Tabor Jan regarded two other guards who sat slumped against one another, sleeping.
“I hate her perfume,” Wynn groaned. “Makes my skin turn red.”
“She’s approached you like this?”
“Not like that, no. But she’s lonely. She asked if maybe she could go with us when the Abascar people move on to a new house. She’s not thinking straight, you see.”
As if he’d been bitten, Balax shouted and knocked Gelina down so that she curled like an injured bird. Tabor Jan fought the instinct to rush to her side. She climbed awkwardly to her feet, found her balance, and staggered toward the stairway, her chains of gems clattering like a beaded curtain.
Tabor Jan ambled toward the guard, holding the birdcage by its hook in his left hand, his right open and close to the knife hilt.
Balax regarded him with annoyance. “The Abascar captain.” He glanced at the birdcage, and a pale scar that ran from his left eye to the corner of his mouth twitched. “I see you’ve found a task that suits your strengths.” He spoke as if he were chewing a gob of root-gum.
“The tetherwings?” He fought the urge to boast that Partayn himself had assigned him to carry them. “Oh, they’re sick. I’m supposed to take them to old Myrton for treatment. Otherwise, they might not do their job in the wild. And you? What’s your assignment?”
The guard crossed his arms again and answered officiously. “Seers’ business.”
“I thought you answered to Ryllion.”
Balax seemed suddenly afflicted by an itch on the back of his neck. “Think you understand how it all works, do you? You don’t want to meddle in Ryllion’s affairs, bird-man. I swept some teeth off the dock yesterday after Ryllion delivered a scolding.”
“You’ll do anything he says, then?”
“I’d scrub his vawn’s hindquarters if it would please him. He’s Bel Amica’s future.”
“Interesting. The name I’d heard was Partayn.”
The guard’s eyes flashed. “Here’s a secret,” he muttered. “Houses aren’t ruled by half-crazy singers. They’re ruled by strength. You’ll see.”
Tabor Jan felt an urge to distance himself, and right away. “Look,” he said, “I need to get a message to an Abascar soldier who’s gone into the Punchbowl. That’s why I came down to—”
“No Abascars have passed me.” Balax’s teeth flashed nothing like a grin. “You’re confused.”

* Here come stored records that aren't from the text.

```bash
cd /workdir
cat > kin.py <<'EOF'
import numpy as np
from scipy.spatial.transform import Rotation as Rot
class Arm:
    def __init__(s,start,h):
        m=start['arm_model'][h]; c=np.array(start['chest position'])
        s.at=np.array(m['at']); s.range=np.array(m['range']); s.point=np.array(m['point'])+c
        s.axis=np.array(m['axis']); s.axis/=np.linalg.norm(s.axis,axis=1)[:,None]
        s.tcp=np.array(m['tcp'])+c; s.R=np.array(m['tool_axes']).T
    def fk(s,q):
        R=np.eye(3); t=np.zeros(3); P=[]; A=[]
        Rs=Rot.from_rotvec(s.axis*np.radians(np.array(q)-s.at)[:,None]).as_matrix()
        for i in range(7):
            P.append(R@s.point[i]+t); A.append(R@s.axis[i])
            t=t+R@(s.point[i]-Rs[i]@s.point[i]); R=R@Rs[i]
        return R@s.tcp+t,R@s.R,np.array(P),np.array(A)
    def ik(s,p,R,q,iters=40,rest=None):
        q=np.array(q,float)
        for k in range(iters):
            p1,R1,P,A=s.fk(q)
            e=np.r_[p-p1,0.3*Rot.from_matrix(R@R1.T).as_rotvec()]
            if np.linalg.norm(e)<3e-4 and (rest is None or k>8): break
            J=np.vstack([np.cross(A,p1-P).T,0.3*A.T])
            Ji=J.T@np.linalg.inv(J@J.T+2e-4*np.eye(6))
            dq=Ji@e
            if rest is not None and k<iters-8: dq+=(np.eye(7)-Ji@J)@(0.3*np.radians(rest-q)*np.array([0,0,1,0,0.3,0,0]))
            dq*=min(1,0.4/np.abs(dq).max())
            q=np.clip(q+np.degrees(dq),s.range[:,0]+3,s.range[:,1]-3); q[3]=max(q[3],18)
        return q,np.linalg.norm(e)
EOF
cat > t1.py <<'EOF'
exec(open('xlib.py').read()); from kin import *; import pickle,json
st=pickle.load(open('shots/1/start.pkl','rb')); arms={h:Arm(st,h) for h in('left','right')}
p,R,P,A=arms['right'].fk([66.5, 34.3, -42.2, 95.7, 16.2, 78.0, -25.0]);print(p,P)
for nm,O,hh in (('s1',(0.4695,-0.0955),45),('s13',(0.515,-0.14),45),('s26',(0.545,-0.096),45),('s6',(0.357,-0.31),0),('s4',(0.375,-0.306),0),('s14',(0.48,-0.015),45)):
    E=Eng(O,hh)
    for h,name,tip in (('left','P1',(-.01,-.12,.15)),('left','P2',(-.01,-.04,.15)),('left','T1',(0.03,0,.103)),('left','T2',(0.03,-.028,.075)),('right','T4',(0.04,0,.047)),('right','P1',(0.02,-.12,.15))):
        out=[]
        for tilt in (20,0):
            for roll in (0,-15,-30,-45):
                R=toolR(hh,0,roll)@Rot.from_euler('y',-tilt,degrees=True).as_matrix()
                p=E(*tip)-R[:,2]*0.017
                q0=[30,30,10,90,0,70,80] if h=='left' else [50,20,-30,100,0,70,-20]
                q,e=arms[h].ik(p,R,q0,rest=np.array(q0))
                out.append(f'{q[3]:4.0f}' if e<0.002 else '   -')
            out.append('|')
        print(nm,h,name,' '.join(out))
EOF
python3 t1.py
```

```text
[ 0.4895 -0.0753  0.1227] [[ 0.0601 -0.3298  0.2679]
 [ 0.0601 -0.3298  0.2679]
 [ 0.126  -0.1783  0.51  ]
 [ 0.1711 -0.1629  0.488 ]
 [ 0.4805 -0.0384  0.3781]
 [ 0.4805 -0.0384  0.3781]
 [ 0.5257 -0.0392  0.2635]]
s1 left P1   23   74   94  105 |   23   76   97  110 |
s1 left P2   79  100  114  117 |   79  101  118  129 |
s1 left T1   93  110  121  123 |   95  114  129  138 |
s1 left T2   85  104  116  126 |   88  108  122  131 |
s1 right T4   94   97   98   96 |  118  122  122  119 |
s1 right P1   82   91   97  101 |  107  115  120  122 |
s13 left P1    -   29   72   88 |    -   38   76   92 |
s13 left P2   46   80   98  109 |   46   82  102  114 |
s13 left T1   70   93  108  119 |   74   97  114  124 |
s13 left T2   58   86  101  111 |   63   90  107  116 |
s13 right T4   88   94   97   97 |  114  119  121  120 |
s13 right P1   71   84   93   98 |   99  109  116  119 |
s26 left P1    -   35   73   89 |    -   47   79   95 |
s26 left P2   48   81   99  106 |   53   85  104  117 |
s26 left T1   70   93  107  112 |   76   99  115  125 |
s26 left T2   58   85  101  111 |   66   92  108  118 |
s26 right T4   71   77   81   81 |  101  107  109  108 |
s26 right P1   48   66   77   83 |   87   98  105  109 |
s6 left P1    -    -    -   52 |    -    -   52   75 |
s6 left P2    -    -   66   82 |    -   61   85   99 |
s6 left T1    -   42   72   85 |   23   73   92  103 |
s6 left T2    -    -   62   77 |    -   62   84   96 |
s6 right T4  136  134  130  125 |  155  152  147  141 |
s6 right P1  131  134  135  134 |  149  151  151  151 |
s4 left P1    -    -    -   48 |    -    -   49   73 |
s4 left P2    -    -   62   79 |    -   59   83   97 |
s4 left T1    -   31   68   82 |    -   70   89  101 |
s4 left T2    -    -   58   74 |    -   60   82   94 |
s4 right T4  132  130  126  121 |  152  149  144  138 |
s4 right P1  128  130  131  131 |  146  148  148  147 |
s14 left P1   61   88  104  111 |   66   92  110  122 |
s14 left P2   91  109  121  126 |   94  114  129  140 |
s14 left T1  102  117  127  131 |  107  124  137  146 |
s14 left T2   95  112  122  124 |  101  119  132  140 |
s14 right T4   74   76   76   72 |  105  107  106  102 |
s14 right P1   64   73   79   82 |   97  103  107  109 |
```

“Sorry. Must have misunderstood.” He looked over Balax’s shoulder into the tunnel’s darkness.
Choo?
hooted one of the tetherwings. Tabor Jan looked down in amazement.
Balax shifted closer to partially block his view. “Get those birds out of here. And keep your mouth shut about this place. Ryllion wouldn’t want you spoiling his surprise for the queen. I’d rather not sweep up your teeth.”
Choo?
said another tetherwing.
Tabor Jan whisked the birdcage away and headed to the stairs.
Halfway up, he was startled by a pile of seashells and beads that suddenly approached. “And what can Gelina offer you tonight, good Abascar captain?” she sang suggestively.
The impulse to raise his sleeve to his nose was almost irresistible. “Funny you should ask. I need some help.”
“You’ll find,” she said with a lascivious grin, “that I’m very, very helpful, so long as you offer me some help in return.” She jingled a coin purse that was pinned to one of those seashell chains.